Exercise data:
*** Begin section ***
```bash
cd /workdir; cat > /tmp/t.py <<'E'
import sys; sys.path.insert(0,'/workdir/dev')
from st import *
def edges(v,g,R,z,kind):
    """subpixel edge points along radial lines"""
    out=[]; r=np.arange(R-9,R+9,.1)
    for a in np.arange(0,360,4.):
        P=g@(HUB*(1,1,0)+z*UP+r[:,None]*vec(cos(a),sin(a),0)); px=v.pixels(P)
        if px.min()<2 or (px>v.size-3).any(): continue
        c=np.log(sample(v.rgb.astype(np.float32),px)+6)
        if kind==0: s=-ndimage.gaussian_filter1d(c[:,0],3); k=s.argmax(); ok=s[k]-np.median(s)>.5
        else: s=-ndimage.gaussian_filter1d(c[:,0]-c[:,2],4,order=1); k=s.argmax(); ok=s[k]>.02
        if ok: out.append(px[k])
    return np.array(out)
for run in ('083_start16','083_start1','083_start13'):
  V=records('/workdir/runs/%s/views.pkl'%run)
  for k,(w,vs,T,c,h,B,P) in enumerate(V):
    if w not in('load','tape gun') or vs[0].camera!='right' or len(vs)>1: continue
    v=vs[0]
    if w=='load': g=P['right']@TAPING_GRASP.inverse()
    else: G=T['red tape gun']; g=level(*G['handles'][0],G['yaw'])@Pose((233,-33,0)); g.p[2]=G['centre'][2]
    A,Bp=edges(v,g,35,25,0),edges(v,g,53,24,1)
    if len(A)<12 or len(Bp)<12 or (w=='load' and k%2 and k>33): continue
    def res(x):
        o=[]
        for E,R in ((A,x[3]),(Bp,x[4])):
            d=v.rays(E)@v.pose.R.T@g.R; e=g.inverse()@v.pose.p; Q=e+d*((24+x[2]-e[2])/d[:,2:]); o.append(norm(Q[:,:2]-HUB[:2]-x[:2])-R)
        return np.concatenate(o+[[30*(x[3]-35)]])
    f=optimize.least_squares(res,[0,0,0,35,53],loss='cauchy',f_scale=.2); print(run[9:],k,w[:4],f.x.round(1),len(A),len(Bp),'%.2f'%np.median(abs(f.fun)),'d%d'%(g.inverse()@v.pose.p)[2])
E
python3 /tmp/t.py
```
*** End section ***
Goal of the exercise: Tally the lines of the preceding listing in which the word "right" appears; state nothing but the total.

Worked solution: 2